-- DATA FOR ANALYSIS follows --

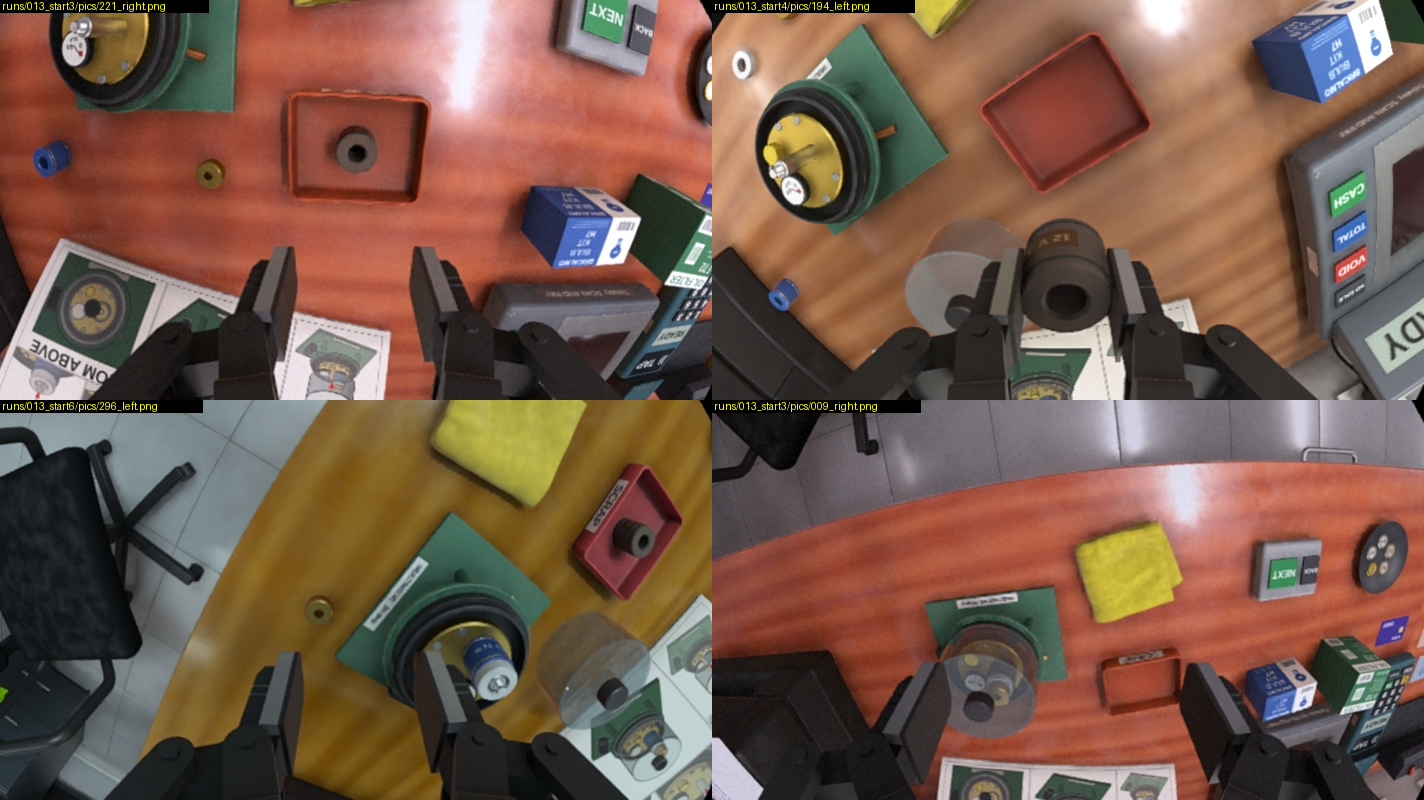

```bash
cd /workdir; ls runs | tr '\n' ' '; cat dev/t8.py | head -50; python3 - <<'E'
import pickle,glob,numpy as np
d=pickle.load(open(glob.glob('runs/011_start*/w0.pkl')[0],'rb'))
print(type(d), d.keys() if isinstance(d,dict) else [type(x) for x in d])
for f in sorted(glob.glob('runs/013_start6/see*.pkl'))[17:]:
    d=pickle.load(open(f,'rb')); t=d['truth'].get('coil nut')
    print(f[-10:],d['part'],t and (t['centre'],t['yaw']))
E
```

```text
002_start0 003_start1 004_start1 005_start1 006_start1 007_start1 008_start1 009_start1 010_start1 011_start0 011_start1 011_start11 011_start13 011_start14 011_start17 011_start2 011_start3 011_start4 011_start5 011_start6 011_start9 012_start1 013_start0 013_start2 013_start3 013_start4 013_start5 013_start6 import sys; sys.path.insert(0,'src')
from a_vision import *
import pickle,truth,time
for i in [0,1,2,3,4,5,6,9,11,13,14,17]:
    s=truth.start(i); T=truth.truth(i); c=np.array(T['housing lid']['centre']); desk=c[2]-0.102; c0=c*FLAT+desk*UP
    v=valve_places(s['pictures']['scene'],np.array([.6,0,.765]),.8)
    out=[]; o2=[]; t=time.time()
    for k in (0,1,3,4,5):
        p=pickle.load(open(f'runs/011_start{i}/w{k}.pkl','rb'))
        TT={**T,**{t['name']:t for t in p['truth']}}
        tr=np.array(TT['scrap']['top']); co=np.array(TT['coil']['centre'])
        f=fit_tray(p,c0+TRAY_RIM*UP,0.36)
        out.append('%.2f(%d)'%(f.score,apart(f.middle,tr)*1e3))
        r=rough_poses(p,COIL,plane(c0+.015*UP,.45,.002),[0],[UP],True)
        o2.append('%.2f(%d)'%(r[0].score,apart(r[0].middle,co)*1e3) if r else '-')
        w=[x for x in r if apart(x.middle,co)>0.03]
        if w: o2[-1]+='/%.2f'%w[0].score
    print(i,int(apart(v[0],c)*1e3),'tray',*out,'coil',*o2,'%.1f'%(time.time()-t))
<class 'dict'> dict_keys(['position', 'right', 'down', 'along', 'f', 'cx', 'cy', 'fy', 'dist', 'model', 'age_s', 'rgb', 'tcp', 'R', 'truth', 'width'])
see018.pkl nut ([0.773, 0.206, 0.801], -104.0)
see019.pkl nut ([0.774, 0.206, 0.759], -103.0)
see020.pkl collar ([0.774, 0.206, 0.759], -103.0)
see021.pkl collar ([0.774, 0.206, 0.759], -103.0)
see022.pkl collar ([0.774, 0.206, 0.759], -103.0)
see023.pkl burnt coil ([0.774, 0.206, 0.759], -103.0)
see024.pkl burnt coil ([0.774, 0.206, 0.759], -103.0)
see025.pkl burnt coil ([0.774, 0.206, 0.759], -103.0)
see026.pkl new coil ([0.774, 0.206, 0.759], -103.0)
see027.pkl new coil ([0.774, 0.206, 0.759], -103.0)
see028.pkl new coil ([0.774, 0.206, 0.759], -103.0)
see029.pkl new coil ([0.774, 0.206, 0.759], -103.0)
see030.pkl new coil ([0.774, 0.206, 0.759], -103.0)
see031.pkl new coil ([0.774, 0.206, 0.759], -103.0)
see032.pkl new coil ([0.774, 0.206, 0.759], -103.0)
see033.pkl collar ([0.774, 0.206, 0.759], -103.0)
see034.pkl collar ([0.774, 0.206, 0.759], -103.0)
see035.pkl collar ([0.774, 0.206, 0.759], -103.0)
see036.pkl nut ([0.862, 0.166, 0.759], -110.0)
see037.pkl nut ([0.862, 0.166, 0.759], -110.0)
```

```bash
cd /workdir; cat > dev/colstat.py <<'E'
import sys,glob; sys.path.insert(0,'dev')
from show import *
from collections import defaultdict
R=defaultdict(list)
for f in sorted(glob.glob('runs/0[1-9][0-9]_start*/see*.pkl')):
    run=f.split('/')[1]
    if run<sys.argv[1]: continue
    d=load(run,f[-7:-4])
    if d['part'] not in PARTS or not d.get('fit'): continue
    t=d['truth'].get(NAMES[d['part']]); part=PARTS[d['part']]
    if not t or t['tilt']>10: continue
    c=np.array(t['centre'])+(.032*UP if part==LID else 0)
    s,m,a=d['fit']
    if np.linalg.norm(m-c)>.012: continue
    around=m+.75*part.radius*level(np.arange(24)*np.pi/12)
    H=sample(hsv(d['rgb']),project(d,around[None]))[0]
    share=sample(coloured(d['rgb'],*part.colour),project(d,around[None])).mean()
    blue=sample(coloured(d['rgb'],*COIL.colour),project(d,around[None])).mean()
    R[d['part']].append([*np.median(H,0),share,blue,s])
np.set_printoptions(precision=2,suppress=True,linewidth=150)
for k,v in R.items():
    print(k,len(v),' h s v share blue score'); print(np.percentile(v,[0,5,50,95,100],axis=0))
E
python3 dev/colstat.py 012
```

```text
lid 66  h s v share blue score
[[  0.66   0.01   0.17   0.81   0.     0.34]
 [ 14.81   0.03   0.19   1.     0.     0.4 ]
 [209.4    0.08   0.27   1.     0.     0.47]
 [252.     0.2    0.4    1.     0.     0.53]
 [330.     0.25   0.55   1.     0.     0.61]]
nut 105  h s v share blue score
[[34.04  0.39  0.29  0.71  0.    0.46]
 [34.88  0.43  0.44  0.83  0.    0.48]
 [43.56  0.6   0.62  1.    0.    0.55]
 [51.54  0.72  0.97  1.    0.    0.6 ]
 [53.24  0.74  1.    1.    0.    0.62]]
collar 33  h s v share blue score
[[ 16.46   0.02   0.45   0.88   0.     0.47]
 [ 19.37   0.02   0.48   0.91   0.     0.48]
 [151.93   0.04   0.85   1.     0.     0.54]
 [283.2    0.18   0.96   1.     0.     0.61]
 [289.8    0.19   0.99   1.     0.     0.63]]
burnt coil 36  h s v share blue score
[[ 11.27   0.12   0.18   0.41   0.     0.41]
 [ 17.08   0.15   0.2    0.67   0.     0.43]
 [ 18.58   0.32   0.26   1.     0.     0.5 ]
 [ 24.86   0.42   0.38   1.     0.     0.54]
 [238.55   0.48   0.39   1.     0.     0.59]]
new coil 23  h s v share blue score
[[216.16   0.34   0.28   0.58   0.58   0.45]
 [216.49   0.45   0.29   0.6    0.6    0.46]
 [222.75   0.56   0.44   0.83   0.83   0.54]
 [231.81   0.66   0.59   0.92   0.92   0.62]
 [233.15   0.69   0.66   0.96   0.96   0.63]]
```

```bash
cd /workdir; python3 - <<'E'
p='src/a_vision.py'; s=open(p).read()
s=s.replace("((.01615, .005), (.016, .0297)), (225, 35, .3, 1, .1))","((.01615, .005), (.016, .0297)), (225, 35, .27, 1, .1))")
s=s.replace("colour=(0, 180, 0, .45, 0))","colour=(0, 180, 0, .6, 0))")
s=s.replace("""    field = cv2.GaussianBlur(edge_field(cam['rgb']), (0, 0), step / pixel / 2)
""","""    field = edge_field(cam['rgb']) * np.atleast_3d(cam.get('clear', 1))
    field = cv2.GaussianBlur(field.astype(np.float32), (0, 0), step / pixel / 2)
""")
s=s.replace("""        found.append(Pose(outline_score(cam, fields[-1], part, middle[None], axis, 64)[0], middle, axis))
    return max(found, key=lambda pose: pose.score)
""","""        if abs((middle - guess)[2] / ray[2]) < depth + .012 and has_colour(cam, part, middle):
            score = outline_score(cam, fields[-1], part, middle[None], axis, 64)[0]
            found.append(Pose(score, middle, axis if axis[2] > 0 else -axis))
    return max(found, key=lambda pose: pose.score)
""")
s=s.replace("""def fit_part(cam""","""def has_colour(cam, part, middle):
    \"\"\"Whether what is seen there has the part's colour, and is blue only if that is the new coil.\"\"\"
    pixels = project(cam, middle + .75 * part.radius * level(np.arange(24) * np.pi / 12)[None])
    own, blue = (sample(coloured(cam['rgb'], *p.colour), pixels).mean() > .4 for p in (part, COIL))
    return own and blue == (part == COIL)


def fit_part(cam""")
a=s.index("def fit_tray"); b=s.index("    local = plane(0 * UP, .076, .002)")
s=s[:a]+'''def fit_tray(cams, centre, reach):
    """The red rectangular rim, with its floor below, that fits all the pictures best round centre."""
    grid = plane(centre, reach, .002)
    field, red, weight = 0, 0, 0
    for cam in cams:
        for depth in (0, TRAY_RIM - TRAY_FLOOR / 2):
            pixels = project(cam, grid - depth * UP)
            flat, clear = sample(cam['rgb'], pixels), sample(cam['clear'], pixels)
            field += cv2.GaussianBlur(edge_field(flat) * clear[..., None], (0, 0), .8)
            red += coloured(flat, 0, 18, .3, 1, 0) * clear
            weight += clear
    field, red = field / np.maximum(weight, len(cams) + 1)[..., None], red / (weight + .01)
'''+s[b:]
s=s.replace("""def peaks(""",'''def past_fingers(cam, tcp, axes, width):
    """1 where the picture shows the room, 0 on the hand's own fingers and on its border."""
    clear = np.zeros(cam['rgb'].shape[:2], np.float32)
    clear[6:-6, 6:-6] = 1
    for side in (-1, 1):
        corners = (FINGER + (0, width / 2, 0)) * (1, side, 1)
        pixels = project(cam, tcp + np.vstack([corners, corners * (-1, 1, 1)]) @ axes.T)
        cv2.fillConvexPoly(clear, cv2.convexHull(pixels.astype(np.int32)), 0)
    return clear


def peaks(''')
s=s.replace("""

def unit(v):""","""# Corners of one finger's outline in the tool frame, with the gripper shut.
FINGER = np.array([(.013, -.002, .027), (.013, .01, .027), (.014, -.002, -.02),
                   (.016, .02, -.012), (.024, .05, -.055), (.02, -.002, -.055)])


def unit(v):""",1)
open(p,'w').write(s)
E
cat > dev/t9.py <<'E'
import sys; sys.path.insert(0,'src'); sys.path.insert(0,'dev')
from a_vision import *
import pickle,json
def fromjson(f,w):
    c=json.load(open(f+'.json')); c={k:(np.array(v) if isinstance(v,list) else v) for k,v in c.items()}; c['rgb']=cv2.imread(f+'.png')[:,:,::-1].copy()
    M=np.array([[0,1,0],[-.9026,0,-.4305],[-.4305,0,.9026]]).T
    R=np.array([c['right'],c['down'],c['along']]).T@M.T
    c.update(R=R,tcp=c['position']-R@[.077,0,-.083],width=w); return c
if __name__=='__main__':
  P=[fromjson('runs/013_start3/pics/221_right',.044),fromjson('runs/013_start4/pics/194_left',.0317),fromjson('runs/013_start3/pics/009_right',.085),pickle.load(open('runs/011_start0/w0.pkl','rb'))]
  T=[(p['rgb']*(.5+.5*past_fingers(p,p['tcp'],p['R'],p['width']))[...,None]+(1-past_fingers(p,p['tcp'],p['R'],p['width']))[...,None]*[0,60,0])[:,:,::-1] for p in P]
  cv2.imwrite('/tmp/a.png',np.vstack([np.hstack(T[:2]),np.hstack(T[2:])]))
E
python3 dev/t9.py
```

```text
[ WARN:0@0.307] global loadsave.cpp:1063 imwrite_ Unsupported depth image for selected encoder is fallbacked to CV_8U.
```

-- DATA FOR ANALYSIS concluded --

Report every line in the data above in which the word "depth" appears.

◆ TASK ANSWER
""","""        if abs((middle - guess)[2] / ray[2]) < depth + .012 and has_colour(cam, part, middle):
        for depth in (0, TRAY_RIM - TRAY_FLOOR / 2):
            pixels = project(cam, grid - depth * UP)
[ WARN:0@0.307] global loadsave.cpp:1063 imwrite_ Unsupported depth image for selected encoder is fallbacked to CV_8U.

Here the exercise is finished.